V
Return of Doubts
Then came a reaction as sudden as my grief itself. A doubt arose in my mind, which forthwith grew into a fierce desire of denying the truth of what I had seen. A stubborn resolution of treating the whole thing as an empty, meaningless dream, the effect of my overstrained mind, took possession of me. Yes; it was but a lying vision, an idiotic cheating of my own senses, suggesting pictures of death and misery which had been evoked by weeks of incertitude and mental depression.
“How could I see all that I have seen in less than half a minute?”—I exclaimed. “The theory of dreams, the rapidity with which the material changes on which our ideas in vision depend, are excited in the hemispherical ganglia, is sufficient to account for the long series of events I have seemed to experience. In dream alone can the relations of space and time be so completely annihilated. The Yamabooshi is for nothing in this disagreeable nightmare. He is only reaping that which has been sown by myself, and, by using some infernal drug, of which his tribe have the secret, he has contrived to make me lose consciousness for a few seconds and see that vision—as lying as it is horrid. Avaunt all such thoughts, I believe them not. In a few days there will be a steamer sailing for Europe.... I shall leave to-morrow!”
This disjointed monologue was pronounced by me aloud, regardless of the presence of my respected friend the Bonze, Tamoora, and the Yamabooshi. The latter was standing before me in the same position as when he placed the mirror in my hands, and kept looking at me calmly, I should perhaps say looking through me, and in dignified silence. The Bonze, whose kind countenance was beaming with sympathy, approached me as he would a sick child, and gently laying his hand on mine, and with tears in his eyes, said: “Friend, you must not leave this city before you have been completely purified of your contact with the lower Daij-Dzins (spirits), who had to be used to guide your inexperienced soul to the places it craved to see. The entrance to your Inner Self must be closed against their dangerous intrusion. Lose no time, therefore, my son, and allow the holy Master yonder, to purify you at once.”

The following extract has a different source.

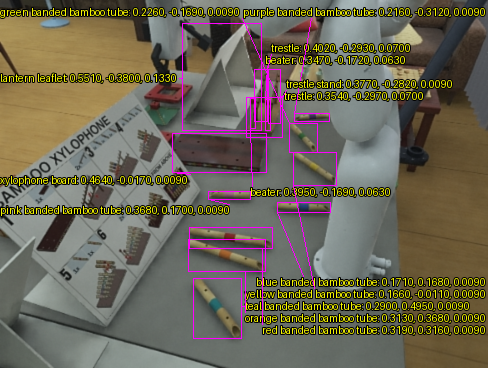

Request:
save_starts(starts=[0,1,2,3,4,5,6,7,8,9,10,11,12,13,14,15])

But nothing can be more deaf than anger once aroused. “The sap of reason” could no longer “quench the fire of passion,” and at that moment I was not fit to listen to his friendly voice. His is a face I can never recall to my memory without genuine feeling; his, a name I will ever pronounce with a sigh of emotion; but at that ever memorable hour when my passions were inflamed to white heat, I felt almost a hatred for the kind, good old man, I could not forgive him his interference in the present event. Hence, for all answer, therefore, he received from me a stern rebuke, a violent protest on my part against the idea that I could ever regard the vision I had had, in any other light save that of an empty dream, and his Yamabooshi as anything better than an impostor. “I will leave to-morrow, had I to forfeit my whole fortune as a penalty”—I exclaimed, pale with rage and despair.
“You will repent it the whole of your life, if you do so before the holy man has shut every entrance in you against intruders ever on the watch and ready to enter the open door,” was the answer. “The Daij-Dzins will have the best of you.”
I interrupted him with a brutal laugh, and a still more brutally phrased inquiry about the fees I was expected to give the Yamabooshi, for his experiment with me.
“He needs no reward,” was the reply. “The order he belongs to is the richest in the world, since its adherents need nothing, for they are above all terrestrial and venal desires. Insult him not, the good man who came to help you out of pure sympathy for your suffering, and to relieve you of mental agony.”
But I would listen to no words of reason and wisdom. The spirit of rebellion and pride had taken possession of me, and made me disregard every feeling of personal friendship, or even of simple propriety. Luckily for me, on turning round to order the mendicant monk out of my presence, I found he had gone.
I had not seen him move, and attributed his stealthy departure to fear at having been detected and understood.